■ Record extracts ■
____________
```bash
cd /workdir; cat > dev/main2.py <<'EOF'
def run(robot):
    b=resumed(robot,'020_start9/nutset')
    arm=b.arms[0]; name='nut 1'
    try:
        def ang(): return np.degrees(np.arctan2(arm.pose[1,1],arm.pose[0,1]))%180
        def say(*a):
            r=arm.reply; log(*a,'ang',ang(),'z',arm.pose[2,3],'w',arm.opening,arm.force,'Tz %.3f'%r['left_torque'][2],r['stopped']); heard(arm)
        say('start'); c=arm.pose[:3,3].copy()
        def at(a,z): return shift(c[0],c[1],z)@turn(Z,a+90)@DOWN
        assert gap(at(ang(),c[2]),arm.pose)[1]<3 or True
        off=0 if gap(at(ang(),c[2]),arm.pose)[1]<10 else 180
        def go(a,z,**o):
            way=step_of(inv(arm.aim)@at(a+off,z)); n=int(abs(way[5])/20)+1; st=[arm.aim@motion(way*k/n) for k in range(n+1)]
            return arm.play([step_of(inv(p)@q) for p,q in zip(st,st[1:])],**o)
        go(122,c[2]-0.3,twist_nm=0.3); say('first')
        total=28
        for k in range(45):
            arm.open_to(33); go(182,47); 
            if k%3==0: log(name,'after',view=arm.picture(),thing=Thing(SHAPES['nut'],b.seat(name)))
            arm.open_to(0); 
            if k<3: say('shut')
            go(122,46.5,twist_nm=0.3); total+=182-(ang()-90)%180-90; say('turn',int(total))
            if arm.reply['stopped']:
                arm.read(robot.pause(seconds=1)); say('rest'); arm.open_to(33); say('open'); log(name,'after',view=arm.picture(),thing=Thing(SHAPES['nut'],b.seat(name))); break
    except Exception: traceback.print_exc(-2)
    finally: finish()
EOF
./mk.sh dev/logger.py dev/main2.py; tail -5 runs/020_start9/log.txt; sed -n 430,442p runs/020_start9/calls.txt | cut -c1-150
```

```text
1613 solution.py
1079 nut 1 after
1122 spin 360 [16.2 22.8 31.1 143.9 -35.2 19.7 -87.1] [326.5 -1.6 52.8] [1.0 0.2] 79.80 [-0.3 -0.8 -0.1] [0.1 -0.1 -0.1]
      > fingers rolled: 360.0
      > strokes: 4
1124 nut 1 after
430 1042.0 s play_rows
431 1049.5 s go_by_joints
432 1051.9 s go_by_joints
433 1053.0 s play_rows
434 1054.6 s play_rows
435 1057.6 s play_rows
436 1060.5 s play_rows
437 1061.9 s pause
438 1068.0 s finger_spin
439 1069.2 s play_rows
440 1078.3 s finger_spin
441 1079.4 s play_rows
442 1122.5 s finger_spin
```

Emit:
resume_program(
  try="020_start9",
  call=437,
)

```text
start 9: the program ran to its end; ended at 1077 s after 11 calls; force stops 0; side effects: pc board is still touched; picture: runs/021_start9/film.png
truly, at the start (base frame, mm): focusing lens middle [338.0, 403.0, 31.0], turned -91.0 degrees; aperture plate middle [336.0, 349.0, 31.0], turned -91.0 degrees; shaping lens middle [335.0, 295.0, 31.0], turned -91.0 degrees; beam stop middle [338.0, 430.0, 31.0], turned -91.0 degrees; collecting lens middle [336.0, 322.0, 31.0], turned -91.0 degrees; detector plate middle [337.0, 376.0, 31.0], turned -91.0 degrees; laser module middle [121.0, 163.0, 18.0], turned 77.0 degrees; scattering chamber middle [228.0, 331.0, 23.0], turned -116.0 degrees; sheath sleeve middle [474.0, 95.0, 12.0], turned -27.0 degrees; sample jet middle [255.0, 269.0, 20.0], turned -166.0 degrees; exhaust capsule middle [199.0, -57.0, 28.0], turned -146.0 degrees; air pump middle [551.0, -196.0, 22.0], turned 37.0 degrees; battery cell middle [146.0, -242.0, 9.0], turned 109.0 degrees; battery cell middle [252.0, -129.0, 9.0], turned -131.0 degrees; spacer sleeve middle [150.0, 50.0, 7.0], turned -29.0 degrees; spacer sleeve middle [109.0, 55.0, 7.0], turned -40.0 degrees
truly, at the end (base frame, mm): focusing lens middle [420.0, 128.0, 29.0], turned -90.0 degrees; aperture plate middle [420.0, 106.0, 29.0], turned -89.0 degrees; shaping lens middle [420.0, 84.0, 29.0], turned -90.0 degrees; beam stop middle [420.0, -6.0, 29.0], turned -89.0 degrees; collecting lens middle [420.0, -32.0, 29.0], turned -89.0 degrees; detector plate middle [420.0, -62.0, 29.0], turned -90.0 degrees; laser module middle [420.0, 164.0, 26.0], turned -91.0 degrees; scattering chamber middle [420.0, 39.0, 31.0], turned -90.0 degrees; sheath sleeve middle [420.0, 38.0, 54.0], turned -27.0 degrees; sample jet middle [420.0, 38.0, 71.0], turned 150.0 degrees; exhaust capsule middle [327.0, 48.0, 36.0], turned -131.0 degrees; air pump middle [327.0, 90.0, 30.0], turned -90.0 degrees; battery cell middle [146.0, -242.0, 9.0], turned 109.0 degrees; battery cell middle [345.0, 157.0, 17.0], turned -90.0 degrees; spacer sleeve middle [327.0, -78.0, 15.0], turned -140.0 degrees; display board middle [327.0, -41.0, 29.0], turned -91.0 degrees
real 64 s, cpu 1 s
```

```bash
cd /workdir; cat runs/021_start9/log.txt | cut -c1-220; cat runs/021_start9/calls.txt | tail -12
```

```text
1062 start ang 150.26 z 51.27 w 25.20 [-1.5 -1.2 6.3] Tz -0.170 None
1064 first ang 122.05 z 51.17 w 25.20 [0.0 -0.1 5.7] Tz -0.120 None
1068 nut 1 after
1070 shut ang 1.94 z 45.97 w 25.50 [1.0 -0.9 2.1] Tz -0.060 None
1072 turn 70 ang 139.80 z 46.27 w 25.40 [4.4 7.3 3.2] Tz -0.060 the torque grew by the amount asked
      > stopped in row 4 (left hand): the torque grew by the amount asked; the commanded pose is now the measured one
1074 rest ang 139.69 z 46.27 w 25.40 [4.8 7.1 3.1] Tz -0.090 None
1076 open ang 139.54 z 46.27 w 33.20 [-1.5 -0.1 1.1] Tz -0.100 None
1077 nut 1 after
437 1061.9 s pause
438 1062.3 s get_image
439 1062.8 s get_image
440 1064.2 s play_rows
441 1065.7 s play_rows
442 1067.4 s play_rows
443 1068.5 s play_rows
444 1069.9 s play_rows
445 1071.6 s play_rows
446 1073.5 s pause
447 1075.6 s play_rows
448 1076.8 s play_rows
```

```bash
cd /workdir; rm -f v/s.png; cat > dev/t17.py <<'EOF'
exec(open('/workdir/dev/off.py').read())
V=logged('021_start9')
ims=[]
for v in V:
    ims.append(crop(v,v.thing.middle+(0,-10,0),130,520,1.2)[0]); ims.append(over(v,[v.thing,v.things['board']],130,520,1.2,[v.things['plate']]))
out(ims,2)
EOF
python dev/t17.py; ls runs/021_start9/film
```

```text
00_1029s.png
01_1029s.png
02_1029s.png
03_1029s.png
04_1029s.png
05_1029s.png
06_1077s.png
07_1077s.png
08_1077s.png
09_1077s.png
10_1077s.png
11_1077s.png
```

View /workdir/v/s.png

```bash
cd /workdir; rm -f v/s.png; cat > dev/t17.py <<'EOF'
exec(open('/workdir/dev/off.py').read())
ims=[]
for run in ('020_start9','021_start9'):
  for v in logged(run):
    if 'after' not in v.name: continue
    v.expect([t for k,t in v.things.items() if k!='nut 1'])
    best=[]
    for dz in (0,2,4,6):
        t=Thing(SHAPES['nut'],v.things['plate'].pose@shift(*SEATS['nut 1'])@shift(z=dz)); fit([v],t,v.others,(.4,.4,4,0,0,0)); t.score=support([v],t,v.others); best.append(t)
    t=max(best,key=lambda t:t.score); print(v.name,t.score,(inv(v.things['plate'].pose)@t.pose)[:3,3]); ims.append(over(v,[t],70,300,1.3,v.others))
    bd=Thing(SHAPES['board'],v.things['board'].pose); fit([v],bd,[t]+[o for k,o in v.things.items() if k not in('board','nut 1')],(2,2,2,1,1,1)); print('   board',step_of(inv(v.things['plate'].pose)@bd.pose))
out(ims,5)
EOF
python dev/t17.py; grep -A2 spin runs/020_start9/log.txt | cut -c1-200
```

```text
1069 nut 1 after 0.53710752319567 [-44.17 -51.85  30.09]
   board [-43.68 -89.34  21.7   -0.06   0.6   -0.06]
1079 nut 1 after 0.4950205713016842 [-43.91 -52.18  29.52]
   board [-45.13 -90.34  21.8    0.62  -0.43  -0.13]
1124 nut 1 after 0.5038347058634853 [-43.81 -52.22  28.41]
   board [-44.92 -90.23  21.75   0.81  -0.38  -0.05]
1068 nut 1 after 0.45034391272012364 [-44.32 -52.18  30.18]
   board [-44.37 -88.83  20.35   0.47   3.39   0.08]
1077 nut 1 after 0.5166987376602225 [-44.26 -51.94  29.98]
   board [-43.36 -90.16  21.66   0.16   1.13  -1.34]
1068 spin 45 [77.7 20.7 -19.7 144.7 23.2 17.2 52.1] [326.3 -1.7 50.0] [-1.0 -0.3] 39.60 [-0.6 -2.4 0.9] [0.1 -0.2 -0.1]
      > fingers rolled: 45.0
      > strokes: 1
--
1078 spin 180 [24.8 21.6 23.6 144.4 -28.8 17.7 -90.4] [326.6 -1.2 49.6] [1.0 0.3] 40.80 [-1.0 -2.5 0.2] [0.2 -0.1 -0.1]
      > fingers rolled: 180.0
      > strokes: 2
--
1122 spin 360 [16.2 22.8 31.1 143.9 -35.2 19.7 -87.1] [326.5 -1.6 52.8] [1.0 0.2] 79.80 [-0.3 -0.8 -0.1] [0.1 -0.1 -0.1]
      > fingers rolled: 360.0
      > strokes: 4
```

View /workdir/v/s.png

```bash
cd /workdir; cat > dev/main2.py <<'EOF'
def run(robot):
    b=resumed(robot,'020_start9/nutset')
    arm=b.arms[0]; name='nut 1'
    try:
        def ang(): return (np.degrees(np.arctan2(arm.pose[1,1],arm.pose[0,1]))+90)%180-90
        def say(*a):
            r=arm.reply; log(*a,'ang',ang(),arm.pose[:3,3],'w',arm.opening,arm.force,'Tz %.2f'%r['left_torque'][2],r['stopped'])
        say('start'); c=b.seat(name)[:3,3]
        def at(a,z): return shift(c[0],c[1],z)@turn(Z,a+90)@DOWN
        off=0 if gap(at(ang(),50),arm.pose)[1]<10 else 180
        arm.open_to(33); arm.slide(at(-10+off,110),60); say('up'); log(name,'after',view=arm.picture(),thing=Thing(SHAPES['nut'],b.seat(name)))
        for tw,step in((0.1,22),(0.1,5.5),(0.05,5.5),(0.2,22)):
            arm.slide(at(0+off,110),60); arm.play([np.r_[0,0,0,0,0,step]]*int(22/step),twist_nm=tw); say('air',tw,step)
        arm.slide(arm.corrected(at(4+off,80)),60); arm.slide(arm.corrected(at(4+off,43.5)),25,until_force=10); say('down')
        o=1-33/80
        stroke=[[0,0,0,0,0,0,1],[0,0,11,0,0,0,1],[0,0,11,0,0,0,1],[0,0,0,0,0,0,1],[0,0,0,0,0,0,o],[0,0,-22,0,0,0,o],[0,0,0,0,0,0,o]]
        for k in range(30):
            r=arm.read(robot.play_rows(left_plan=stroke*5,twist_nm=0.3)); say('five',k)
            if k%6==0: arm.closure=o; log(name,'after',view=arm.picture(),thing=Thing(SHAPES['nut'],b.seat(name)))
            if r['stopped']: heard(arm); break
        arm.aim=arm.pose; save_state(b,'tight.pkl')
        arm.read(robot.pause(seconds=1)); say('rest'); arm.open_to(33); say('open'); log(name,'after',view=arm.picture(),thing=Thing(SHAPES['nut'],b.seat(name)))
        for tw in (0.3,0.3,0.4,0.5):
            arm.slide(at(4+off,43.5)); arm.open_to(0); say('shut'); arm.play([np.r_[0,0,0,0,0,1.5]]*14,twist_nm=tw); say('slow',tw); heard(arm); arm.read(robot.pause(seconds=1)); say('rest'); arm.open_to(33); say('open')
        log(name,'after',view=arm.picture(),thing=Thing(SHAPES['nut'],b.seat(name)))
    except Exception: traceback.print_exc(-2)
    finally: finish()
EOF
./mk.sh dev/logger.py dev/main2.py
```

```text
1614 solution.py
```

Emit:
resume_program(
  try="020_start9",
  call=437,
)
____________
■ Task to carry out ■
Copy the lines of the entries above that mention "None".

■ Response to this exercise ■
1062 start ang 150.26 z 51.27 w 25.20 [-1.5 -1.2 6.3] Tz -0.170 None
1064 first ang 122.05 z 51.17 w 25.20 [0.0 -0.1 5.7] Tz -0.120 None
1070 shut ang 1.94 z 45.97 w 25.50 [1.0 -0.9 2.1] Tz -0.060 None
1074 rest ang 139.69 z 46.27 w 25.40 [4.8 7.1 3.1] Tz -0.090 None
1076 open ang 139.54 z 46.27 w 33.20 [-1.5 -0.1 1.1] Tz -0.100 None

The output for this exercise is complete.